Consider the sanctions leveled against the Russian
energy sector: among other things, they have been aimed at reducing financing options for Russian energy
companies and preventing them from developing complicated offshore and Arctic
projects. Both spheres play a very important role in strategic planning for
these companies, but the restrictive measures did not harm much of their
current operations. The reason is simple: Russian companies supply, according
to different estimates, up to a third of the EU’s natural gas and oil demand. In such
situation, any immediate or devastating measures against these companies can
hardly be expected.
At the same time, with sinking oil prices, it would be
difficult to argue that the sanctions do not harm the strategic perspectives of
Russian energy companies and, as such, put a drastic pressure on the Russian
economy as a whole—which is still very dependent on energy exports, although
less than before. More importantly, after the sanctions were confirmed by the
United States and the European Union at the end of 2015 it became clear that
this pressure is here to stay.
Only a few months ago, several Russian and foreign insiders thought that
with the fragile ceasefire more or less holding in eastern Ukraine, and with
many European companies discontented by profit loss due to the sanctions, the
restrictive measures would be lessened—at least by the EU. One can recall the Paris talks in the “Normandy Four” format in October, which de fac to confirmed the continuation of the Minsk process into 2016. At the same time, the
leadership of Lugansk and Donetsk People’s Republics postponed their elections,
opening the possibility of holding them within the Ukrainian legal space. The
latter would be a step in the direction of reconciliation. But, when extending
and expanding the scope of sanctions, the EU and the United States did not take
into consideration the improvement and stabilization of the situation in
Eastern Ukraine.
It should come as no surprise: the political elites in
Europe and the United States have attached so much political significance to
the sanctions that the sanctions have become irreversible, at least without a
significant move on the part of Russia. Since there are no signs that Moscow
will, for example, reverse its decision on Crimea, one cannot expect an end to
Western sanctions against Russia any time soon.

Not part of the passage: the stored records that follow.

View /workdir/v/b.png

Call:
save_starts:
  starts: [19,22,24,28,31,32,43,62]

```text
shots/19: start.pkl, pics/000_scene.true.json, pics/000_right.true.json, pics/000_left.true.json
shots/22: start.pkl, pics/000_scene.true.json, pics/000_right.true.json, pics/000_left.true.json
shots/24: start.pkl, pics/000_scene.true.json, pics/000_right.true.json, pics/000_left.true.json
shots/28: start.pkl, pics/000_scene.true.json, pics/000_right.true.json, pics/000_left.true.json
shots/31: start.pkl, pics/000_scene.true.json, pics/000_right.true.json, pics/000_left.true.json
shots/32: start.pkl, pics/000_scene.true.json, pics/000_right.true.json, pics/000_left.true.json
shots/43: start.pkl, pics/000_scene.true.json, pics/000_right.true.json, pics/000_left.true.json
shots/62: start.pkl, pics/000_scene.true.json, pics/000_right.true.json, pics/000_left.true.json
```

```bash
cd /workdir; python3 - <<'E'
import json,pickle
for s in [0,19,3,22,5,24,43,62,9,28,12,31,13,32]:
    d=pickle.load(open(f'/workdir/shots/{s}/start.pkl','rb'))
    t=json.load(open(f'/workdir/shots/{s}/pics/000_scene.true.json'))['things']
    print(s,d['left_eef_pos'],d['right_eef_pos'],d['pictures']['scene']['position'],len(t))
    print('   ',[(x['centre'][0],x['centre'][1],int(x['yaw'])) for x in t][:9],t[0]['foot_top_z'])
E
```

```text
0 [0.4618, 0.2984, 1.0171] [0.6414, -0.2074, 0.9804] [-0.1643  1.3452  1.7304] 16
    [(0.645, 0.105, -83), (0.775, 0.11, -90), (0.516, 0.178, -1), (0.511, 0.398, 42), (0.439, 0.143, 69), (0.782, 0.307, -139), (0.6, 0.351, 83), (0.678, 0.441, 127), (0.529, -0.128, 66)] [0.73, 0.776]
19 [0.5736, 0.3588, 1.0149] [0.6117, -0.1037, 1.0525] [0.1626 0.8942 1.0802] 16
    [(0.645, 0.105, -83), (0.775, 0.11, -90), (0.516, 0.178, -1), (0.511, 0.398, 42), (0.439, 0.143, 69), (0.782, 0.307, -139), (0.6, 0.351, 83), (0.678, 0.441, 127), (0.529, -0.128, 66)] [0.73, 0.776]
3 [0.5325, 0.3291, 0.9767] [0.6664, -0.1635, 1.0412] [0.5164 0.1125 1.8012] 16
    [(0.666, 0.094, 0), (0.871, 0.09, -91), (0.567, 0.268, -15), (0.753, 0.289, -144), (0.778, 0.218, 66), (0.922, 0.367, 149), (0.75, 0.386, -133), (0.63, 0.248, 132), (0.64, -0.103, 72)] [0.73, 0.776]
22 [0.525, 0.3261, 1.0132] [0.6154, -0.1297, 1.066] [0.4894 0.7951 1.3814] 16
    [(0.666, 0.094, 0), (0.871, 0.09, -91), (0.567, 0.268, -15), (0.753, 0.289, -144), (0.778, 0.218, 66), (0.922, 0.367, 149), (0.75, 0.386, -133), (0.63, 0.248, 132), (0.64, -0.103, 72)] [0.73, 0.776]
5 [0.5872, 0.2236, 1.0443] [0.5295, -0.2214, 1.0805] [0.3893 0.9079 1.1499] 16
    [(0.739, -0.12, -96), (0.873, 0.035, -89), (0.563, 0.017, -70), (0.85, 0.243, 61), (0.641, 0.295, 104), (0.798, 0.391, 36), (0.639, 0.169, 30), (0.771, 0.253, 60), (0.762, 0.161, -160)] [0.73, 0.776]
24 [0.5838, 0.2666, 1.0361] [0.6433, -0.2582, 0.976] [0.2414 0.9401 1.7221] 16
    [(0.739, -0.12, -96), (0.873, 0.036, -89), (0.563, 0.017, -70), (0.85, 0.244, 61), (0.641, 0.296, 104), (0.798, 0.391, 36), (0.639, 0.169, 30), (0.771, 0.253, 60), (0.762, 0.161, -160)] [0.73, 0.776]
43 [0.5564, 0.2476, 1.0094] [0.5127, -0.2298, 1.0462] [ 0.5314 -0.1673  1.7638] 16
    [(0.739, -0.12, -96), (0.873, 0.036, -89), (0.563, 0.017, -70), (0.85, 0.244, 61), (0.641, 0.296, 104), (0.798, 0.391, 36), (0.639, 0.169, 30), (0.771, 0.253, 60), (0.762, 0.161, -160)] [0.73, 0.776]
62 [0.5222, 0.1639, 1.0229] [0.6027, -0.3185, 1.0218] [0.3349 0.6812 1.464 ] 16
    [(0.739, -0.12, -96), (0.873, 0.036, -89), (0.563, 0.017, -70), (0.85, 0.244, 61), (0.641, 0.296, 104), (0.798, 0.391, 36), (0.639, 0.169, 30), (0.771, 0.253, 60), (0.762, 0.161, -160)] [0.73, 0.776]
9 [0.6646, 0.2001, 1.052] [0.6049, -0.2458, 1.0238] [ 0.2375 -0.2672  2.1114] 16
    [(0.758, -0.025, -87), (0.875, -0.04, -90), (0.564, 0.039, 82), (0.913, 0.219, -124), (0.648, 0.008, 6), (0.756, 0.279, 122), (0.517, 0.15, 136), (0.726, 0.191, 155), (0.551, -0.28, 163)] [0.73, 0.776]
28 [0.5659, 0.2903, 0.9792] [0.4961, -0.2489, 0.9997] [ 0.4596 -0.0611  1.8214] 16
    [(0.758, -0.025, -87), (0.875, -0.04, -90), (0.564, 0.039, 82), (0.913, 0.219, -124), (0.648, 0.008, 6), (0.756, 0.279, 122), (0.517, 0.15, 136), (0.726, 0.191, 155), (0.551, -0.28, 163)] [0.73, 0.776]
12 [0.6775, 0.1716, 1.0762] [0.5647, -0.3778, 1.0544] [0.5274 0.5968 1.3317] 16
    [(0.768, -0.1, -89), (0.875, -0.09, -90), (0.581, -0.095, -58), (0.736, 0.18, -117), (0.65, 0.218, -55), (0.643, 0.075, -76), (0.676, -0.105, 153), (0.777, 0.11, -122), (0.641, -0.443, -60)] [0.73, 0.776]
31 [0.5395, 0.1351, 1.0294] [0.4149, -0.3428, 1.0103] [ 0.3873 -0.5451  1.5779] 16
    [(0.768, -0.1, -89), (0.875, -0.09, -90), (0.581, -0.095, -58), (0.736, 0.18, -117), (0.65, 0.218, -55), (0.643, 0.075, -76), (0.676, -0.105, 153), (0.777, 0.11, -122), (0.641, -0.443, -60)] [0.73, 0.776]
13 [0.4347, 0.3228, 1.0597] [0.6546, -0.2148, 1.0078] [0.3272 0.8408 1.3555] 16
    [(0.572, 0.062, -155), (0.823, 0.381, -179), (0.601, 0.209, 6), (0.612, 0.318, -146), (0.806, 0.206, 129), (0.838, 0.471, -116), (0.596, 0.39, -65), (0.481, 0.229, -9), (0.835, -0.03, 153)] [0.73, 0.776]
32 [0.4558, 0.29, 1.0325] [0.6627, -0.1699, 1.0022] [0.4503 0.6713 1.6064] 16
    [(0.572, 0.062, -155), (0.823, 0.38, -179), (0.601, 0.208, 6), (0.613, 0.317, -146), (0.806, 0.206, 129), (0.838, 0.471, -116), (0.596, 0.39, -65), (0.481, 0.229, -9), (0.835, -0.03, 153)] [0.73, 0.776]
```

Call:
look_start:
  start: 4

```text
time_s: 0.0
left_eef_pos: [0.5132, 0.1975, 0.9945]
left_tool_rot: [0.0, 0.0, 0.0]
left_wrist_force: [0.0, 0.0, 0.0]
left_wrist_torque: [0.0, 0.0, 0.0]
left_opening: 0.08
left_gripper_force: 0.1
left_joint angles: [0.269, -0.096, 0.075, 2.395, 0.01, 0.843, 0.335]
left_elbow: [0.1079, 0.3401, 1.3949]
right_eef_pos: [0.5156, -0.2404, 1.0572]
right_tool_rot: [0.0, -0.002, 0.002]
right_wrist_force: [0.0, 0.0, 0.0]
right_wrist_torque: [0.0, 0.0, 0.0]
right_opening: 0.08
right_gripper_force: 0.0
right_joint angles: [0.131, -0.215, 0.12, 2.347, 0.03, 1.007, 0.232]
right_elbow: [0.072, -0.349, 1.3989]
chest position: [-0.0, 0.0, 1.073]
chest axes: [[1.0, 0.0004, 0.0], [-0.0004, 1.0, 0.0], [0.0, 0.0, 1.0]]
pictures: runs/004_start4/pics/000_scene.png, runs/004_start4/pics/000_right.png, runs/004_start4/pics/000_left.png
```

This means that for the Kremlin, the sanctions have
become a permanent factor in decision making, and make other domestic and
international problems more severe. Those include the question of whether
Russia has loyal allies who can help. It has become obvious that, on the one
hand, even Russia’s business partners in Europe cannot assist it in dealing
with the sanctions. In the last months of 2015, the world saw how Germany
wanted to have it both ways, attempting to continue implementing North Stream 2
while keeping the sanctions in place. Italy, deprived of natural gas from the
South Stream after the crisis in relations between Russia and the West started
in 2014, became frustrated by German actions, but to no avail.
On the other hand, it is not clear how much support
Moscow will receive from Beijing on various issues. Certainly, China might need
Russian natural gas and oil, but how far can this cooperation go? Even in terms
of expanding buyers for Russian energy resources, Moscow needs to diversify its
partners in Asia—if China becomes the chief client in the region and
cooperation with the Europeans decreases, will Beijing be able to dictate the
terms of cooperation to Moscow?
In Russian domestic policy, Western sanctions also increased pressure on
the Kremlin to act on many fronts. For years, businessmen, officials and
experts have been discussing the investments needed to modernize Russia’s
energy sector. But with high oil prices there was no major incitement to
modernize: why bother when profits are easy and high? Now, not only has the
price of oil gone down, but Western sanctions, including the ban on
energy-related services, equipment and technologies, are not going anywhere.
Only in November 2014, after Western sanctions were imposed, did the Russian
government approve a plan of measures to decrease the Russian energy sector’s
dependency on imports. This was done after years of discussion and a broad
consensus that the measures were long overdue. Would have they been implemented
without the presence of sanctions? As of December of 2015, subsequent measures,
necessary to support the domestic production of equipment for offshore
production, were still being discussed. The United States and the European Union may expand the list of
sanctioned services, equipment and technologies anytime. Therefore Russian
companies, with the support of their government, should act fast to get the
necessary technologies (maybe through cooperation with Asian companies) and use
them to modernize.
Furthermore, the majority of sectors that Russia needs
to develop and grow its economy can fall prey to Western sanctions. Are they
ready to withstand this kind of pressure? Do Russian companies in those sectors
have enough partners in Asia, in case they need access to international
know-how or services if they become the target of Western sanctions?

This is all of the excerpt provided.